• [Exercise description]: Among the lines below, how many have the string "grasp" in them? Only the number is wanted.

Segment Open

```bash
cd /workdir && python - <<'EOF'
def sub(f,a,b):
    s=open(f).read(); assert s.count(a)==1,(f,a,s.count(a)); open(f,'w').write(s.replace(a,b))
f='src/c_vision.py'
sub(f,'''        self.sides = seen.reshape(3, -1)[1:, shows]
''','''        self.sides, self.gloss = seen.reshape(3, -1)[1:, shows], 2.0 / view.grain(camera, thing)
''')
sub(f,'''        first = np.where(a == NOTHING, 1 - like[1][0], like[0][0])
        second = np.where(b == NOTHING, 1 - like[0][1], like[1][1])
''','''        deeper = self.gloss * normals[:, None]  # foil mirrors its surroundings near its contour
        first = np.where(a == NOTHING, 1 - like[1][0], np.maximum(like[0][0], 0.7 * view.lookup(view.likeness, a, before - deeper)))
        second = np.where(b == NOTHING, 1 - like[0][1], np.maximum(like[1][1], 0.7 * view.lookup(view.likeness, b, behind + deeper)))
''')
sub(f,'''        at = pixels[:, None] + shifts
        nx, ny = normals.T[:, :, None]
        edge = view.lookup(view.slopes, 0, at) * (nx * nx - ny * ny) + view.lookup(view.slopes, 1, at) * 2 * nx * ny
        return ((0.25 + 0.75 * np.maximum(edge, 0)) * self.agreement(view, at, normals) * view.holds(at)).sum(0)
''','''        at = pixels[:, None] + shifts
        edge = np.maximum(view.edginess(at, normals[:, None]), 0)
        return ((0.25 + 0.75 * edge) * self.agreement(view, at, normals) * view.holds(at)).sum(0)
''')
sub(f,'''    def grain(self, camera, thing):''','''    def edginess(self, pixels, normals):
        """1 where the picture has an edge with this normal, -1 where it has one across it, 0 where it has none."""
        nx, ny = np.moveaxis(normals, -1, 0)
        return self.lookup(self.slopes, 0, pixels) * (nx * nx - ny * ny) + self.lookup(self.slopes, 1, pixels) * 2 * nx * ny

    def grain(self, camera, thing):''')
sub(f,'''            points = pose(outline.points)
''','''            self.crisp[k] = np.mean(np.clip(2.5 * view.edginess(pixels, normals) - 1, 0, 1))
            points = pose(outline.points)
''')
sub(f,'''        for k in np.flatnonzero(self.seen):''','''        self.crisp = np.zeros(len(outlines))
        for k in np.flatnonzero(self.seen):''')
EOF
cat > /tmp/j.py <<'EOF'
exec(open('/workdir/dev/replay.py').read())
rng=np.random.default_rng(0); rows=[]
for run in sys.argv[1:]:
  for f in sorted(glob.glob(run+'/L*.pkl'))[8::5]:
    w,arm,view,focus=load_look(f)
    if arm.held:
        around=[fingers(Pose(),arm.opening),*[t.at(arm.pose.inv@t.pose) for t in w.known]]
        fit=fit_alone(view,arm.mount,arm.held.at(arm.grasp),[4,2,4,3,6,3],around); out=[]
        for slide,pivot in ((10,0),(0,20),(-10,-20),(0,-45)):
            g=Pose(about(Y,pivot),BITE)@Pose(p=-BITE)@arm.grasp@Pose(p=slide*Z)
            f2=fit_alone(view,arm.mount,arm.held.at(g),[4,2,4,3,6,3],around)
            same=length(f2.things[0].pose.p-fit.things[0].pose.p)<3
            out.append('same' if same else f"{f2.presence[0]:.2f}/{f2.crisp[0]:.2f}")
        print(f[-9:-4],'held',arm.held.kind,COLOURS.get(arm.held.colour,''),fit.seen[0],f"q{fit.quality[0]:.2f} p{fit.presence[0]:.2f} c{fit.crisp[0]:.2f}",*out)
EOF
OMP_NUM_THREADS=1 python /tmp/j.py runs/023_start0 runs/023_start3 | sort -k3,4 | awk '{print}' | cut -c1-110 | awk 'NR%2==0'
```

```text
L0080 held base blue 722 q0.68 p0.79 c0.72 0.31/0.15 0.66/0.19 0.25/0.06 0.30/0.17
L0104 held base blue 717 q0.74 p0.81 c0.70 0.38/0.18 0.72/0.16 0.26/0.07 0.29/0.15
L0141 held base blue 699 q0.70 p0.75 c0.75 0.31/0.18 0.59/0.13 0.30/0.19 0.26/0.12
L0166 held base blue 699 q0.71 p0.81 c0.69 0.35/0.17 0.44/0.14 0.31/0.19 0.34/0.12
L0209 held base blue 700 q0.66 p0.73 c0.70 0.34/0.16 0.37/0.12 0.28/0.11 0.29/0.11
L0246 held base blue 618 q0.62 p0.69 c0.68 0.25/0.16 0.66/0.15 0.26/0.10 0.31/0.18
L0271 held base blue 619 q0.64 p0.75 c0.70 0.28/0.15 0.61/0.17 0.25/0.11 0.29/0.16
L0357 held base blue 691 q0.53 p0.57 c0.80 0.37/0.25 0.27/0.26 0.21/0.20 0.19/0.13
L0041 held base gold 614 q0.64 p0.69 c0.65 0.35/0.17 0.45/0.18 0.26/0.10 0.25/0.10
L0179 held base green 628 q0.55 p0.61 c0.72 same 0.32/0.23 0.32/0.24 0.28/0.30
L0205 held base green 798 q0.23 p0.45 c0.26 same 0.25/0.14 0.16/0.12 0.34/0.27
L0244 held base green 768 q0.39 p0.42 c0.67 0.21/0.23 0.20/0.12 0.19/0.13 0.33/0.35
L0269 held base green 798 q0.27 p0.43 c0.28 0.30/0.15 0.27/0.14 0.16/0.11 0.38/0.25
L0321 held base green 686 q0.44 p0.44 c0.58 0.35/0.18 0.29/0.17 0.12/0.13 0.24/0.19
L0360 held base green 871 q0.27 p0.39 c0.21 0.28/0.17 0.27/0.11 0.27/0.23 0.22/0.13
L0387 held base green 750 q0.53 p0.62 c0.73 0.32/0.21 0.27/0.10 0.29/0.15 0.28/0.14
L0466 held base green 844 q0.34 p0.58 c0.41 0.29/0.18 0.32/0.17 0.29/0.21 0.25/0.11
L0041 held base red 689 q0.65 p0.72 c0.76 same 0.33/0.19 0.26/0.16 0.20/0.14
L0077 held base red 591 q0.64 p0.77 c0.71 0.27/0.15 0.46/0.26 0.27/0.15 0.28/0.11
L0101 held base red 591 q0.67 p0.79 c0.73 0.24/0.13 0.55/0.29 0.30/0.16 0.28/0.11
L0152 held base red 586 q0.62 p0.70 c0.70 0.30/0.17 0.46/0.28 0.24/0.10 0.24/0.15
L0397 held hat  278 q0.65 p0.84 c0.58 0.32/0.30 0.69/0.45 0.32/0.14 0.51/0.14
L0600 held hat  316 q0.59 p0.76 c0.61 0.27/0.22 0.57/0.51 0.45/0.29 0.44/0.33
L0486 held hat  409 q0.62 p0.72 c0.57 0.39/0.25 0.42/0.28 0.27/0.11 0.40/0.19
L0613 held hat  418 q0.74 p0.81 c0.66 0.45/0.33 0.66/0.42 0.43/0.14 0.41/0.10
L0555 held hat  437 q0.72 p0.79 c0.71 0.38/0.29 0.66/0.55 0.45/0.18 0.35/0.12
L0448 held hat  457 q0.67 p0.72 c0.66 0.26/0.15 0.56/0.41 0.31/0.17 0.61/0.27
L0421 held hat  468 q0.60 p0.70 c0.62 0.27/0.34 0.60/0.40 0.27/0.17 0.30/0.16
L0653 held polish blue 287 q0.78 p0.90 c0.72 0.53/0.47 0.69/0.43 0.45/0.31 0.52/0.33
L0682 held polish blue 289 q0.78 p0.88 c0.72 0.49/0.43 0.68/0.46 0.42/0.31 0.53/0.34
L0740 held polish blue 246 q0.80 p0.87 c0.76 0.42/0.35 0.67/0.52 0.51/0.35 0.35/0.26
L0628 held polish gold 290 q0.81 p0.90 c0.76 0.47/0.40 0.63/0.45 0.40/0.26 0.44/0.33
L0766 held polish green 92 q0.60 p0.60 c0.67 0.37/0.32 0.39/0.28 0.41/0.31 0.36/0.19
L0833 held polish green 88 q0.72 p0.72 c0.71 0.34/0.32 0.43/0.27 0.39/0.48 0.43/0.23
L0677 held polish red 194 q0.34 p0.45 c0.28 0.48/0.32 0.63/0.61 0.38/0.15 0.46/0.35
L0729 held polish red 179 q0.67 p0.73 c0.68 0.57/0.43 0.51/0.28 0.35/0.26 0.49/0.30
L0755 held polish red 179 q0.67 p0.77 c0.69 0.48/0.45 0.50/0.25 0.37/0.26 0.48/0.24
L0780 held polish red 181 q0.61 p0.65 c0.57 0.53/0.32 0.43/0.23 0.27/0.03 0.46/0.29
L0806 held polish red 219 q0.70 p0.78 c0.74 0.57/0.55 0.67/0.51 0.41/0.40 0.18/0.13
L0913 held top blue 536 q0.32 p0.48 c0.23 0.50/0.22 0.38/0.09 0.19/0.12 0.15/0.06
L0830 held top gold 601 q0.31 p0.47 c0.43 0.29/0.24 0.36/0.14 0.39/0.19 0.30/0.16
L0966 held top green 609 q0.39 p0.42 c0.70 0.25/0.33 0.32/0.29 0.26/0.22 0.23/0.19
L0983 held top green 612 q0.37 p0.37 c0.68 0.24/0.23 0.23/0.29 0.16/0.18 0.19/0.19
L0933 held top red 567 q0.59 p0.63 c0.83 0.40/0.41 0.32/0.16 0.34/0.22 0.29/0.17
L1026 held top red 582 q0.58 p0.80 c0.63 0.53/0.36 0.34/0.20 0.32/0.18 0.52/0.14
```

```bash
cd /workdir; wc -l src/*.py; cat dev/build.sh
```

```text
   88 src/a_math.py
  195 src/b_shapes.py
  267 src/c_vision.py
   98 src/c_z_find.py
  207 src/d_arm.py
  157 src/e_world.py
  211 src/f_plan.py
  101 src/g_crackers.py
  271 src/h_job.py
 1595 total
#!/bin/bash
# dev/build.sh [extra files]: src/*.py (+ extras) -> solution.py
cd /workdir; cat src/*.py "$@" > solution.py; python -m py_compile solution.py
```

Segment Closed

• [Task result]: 2